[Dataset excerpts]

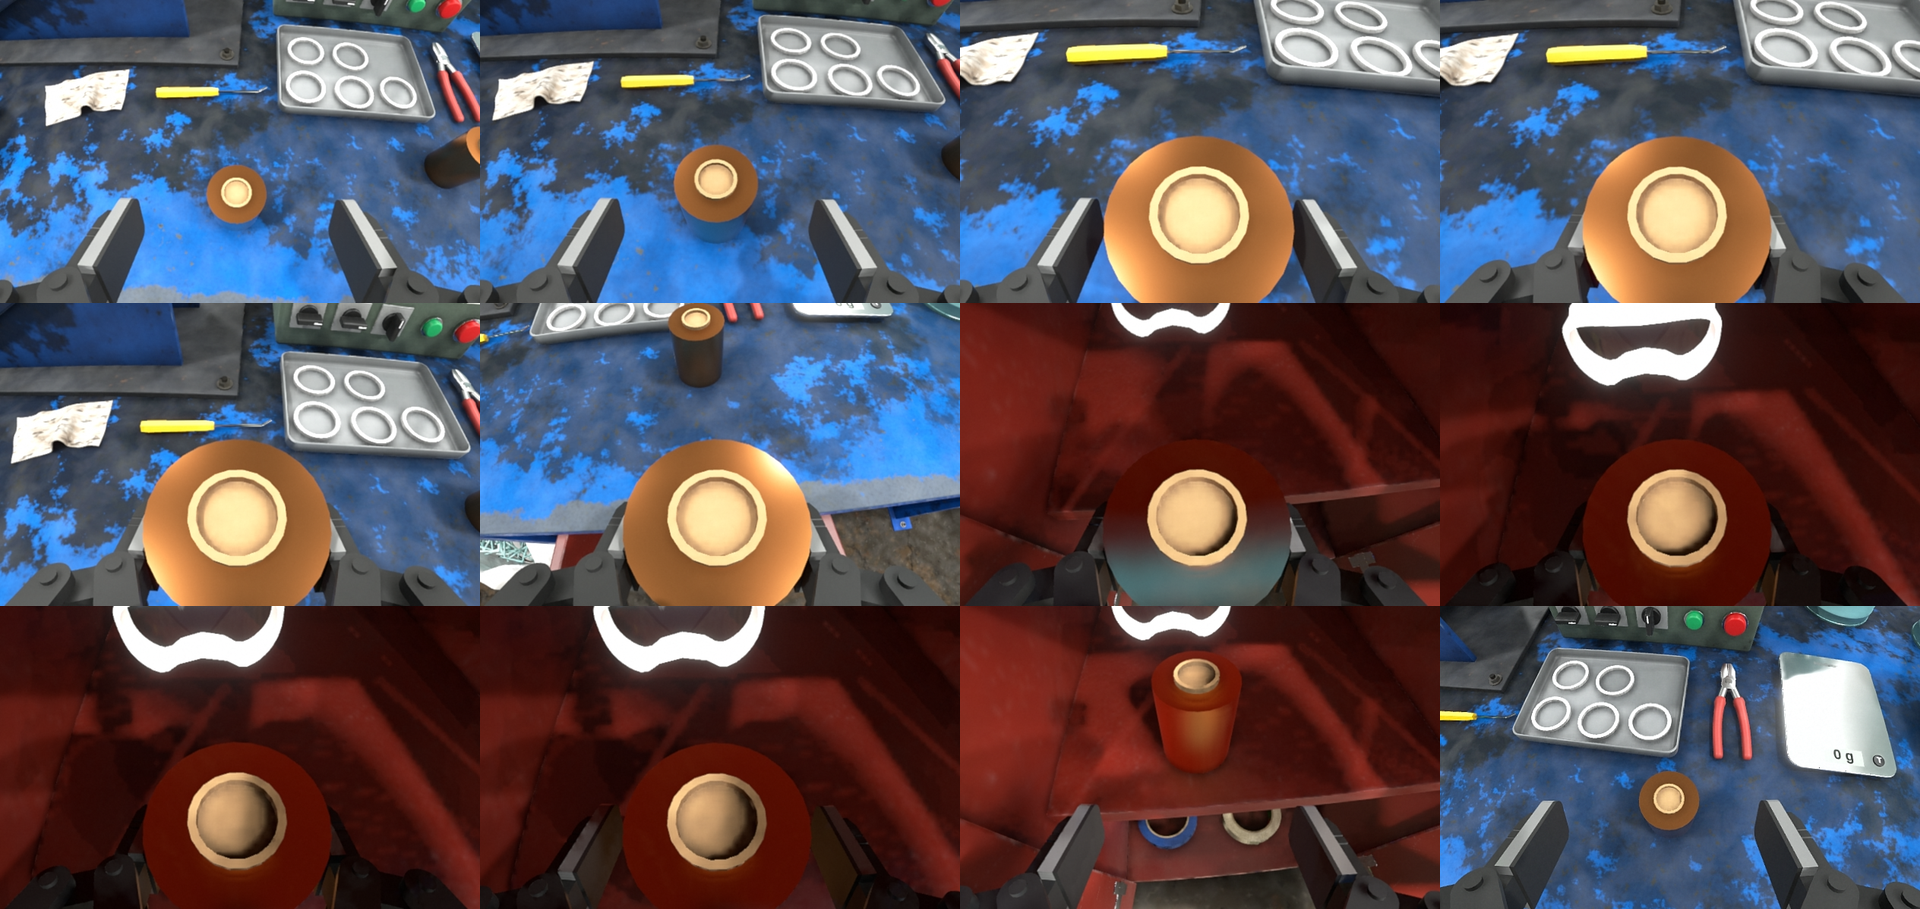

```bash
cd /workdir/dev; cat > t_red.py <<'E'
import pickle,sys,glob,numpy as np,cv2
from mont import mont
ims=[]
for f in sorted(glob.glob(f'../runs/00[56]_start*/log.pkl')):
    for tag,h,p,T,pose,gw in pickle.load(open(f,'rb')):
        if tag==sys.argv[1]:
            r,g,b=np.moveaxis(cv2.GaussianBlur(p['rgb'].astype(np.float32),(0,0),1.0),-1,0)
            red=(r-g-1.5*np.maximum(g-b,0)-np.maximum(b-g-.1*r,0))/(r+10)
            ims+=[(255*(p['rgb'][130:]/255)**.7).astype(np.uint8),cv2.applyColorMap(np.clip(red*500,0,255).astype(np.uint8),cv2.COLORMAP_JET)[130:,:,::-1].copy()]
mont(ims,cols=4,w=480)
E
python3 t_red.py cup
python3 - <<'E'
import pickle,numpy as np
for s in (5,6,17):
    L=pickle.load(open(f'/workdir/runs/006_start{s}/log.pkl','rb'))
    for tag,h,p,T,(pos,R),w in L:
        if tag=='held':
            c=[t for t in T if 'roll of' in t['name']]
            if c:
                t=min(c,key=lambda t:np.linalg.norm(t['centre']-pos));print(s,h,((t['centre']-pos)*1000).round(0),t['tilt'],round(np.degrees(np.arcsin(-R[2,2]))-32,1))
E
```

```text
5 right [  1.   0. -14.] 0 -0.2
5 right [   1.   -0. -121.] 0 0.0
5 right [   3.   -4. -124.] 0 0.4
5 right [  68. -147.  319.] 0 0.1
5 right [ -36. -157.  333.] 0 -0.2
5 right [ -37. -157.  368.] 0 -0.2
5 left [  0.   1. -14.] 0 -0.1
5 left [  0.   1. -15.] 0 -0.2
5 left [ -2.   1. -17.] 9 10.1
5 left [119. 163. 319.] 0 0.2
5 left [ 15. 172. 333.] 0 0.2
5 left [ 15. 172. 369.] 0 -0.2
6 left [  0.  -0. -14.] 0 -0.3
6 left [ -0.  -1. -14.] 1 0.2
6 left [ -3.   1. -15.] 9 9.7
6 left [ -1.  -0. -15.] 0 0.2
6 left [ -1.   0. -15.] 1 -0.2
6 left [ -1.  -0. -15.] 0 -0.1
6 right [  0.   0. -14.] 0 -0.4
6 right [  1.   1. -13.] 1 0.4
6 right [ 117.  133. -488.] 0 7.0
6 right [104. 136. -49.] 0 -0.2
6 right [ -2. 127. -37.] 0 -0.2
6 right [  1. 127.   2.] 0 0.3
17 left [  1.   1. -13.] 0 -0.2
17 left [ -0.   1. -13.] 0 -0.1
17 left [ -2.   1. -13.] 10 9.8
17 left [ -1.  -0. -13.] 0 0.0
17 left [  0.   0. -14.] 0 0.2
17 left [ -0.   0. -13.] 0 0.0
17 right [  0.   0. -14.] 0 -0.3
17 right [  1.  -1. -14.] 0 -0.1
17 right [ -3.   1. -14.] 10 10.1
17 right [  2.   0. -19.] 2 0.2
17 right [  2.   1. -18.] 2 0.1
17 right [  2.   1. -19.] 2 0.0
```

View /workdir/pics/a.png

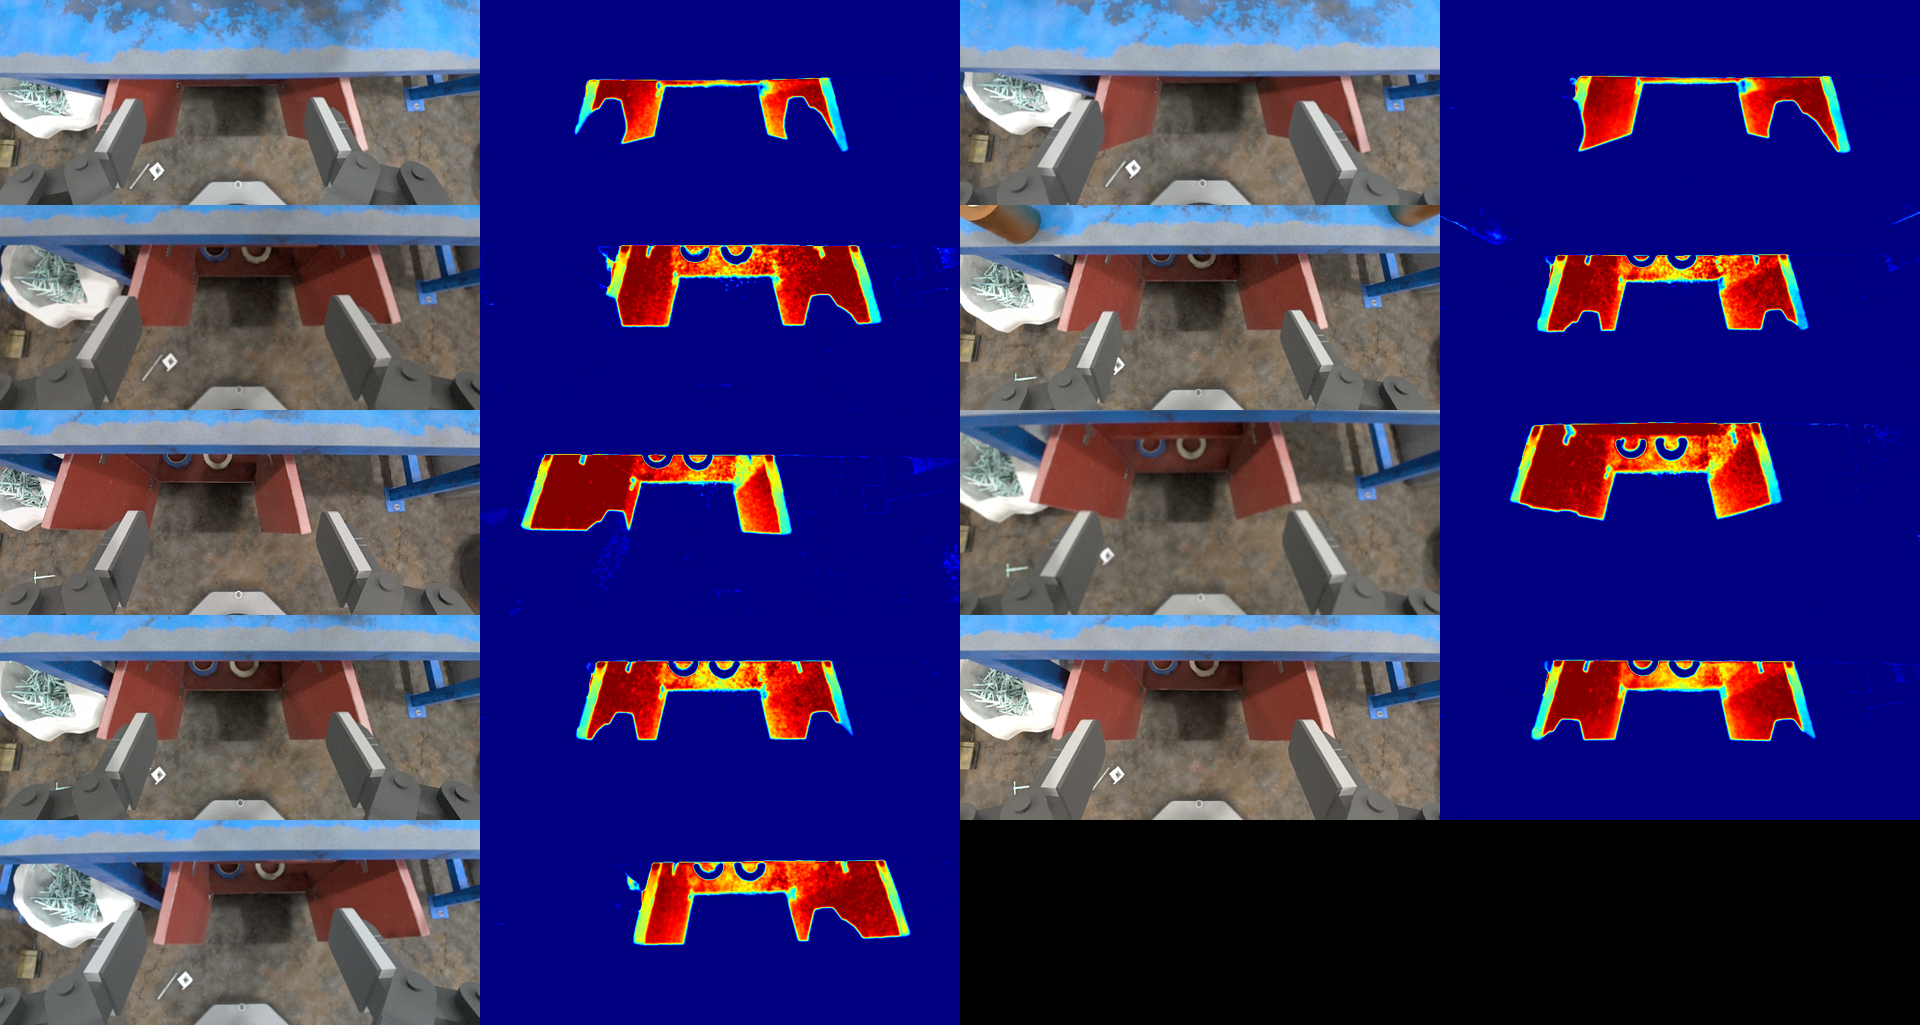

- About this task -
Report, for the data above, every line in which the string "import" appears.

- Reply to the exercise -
import pickle,sys,glob,numpy as np,cv2
from mont import mont
import pickle,numpy as np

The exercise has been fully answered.